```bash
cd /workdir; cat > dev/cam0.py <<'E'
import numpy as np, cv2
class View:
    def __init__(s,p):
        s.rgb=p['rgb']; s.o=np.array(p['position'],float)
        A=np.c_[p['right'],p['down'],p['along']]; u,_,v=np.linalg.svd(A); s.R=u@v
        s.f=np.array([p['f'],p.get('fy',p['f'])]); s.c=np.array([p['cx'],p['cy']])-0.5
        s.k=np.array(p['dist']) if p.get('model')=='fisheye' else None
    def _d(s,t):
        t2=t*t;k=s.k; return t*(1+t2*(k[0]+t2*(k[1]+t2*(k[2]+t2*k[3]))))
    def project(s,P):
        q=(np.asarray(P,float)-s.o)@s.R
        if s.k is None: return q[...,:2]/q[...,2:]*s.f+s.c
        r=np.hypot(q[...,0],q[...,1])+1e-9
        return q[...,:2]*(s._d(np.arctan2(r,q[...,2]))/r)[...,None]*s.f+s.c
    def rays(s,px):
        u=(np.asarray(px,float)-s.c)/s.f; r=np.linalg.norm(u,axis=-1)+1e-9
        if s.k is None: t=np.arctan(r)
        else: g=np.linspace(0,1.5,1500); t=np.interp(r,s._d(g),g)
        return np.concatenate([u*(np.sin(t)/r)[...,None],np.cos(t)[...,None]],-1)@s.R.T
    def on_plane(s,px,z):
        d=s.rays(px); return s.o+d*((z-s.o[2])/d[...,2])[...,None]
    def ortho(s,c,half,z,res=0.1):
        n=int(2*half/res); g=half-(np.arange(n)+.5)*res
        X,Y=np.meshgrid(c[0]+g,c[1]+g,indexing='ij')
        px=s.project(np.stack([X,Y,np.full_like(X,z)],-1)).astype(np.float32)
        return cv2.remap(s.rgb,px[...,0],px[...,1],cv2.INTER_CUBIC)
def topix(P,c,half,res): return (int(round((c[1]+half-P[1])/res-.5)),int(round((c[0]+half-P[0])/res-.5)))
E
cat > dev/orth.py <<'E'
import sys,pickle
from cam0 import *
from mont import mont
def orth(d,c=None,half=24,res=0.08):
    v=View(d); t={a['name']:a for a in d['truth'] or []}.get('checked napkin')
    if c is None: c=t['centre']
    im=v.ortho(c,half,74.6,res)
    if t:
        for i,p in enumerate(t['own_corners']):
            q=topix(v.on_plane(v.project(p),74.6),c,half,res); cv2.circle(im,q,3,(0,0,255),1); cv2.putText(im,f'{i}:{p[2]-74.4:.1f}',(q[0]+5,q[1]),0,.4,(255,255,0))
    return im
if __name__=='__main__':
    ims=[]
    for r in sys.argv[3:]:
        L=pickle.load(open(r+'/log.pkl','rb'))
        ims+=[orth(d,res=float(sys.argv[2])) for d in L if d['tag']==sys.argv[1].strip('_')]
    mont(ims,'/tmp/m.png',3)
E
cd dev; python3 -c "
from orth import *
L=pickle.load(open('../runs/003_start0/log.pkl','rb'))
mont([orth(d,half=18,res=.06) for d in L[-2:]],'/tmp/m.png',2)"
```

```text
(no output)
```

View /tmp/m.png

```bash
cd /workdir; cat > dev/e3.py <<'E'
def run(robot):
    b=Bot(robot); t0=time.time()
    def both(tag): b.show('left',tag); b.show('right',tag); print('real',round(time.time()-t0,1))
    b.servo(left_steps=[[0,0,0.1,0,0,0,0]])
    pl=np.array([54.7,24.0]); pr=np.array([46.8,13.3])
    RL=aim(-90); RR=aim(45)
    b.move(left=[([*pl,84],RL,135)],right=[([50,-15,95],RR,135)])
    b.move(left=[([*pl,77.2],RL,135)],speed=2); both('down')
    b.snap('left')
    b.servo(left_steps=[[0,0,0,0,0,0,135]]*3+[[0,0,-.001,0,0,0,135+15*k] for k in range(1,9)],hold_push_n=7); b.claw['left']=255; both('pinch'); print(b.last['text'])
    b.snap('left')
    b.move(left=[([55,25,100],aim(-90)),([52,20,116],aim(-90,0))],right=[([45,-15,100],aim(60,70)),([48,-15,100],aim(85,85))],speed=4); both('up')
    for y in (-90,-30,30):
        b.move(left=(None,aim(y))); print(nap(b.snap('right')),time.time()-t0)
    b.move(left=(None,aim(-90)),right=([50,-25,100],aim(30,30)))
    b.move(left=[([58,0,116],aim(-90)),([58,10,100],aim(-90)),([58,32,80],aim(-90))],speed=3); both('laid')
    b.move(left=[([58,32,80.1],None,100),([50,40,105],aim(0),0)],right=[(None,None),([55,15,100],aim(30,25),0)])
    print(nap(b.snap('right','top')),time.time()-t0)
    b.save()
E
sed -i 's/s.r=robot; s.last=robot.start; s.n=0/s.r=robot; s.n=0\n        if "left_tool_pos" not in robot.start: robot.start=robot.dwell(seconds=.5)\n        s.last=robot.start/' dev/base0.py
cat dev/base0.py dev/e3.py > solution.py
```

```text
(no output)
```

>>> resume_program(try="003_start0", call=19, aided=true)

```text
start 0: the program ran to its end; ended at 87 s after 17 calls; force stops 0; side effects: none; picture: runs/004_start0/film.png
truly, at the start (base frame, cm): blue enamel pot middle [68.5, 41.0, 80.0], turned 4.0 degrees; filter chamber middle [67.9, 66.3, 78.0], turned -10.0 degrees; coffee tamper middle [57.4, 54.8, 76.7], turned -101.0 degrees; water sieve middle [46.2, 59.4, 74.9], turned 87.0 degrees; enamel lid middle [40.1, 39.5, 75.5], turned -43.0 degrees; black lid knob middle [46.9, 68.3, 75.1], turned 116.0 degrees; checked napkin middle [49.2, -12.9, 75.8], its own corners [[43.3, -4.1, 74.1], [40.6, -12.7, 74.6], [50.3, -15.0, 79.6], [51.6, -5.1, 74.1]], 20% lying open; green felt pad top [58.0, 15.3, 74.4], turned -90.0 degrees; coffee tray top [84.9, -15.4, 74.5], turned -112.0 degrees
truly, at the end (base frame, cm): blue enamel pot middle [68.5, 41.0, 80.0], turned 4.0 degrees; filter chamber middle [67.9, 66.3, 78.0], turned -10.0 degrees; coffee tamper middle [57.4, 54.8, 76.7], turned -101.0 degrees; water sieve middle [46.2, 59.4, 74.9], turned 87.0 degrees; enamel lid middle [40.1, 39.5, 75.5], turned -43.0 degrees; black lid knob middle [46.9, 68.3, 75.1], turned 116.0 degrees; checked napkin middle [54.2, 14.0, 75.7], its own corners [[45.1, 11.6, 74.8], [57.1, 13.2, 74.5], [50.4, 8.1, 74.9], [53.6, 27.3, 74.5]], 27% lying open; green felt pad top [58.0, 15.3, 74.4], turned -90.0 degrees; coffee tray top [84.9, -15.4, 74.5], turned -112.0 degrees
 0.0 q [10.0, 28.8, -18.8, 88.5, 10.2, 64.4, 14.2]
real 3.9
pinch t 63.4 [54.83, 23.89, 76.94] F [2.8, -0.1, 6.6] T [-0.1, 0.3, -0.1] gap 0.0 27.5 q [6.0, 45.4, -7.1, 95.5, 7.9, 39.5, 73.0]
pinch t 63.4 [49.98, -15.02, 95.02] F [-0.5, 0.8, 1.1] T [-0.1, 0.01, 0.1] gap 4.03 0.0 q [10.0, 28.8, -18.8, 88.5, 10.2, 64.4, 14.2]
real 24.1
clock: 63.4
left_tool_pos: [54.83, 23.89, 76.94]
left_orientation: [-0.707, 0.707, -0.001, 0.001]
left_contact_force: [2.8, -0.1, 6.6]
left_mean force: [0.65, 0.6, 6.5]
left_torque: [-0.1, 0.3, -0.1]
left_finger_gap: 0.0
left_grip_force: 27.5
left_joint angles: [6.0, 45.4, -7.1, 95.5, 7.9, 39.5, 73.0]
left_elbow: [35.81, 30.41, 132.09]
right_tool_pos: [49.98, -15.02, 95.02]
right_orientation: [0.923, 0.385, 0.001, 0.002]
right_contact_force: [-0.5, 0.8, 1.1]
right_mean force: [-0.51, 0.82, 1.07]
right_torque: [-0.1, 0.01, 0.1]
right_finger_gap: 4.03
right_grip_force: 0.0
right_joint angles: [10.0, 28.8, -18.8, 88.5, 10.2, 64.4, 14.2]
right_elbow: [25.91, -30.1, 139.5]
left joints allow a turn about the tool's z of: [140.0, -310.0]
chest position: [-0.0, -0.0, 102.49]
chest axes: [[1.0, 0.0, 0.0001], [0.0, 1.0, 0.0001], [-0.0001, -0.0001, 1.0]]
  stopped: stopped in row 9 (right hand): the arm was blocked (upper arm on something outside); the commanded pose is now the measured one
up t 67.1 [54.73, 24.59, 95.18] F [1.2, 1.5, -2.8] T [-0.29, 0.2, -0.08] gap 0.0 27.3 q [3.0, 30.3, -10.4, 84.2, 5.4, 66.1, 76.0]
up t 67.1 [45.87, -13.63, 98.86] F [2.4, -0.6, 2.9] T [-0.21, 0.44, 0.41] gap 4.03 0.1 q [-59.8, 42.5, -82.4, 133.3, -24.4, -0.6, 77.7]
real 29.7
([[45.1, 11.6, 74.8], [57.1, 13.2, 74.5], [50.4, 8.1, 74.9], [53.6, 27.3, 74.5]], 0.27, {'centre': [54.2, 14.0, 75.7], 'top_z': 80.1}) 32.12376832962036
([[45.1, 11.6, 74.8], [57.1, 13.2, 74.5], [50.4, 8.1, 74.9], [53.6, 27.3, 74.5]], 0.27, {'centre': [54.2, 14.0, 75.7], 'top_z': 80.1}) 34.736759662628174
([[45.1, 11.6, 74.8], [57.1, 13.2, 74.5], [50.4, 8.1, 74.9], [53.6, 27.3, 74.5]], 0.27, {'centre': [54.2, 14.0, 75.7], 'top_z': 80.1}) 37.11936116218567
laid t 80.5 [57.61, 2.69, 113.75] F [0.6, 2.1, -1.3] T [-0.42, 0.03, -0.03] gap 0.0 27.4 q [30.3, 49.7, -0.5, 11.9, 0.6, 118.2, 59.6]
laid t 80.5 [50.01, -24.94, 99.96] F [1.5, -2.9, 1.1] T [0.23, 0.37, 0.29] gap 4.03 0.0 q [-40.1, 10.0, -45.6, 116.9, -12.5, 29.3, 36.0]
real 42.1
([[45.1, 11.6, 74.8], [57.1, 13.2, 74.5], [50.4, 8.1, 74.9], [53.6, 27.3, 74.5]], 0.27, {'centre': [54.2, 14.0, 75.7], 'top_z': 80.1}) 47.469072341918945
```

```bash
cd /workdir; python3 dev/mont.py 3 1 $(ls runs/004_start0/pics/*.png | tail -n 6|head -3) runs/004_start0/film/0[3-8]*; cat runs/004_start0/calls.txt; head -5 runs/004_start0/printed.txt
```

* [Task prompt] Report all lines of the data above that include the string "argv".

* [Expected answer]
    for r in sys.argv[3:]:
        ims+=[orth(d,res=float(sys.argv[2])) for d in L if d['tag']==sys.argv[1].strip('_')]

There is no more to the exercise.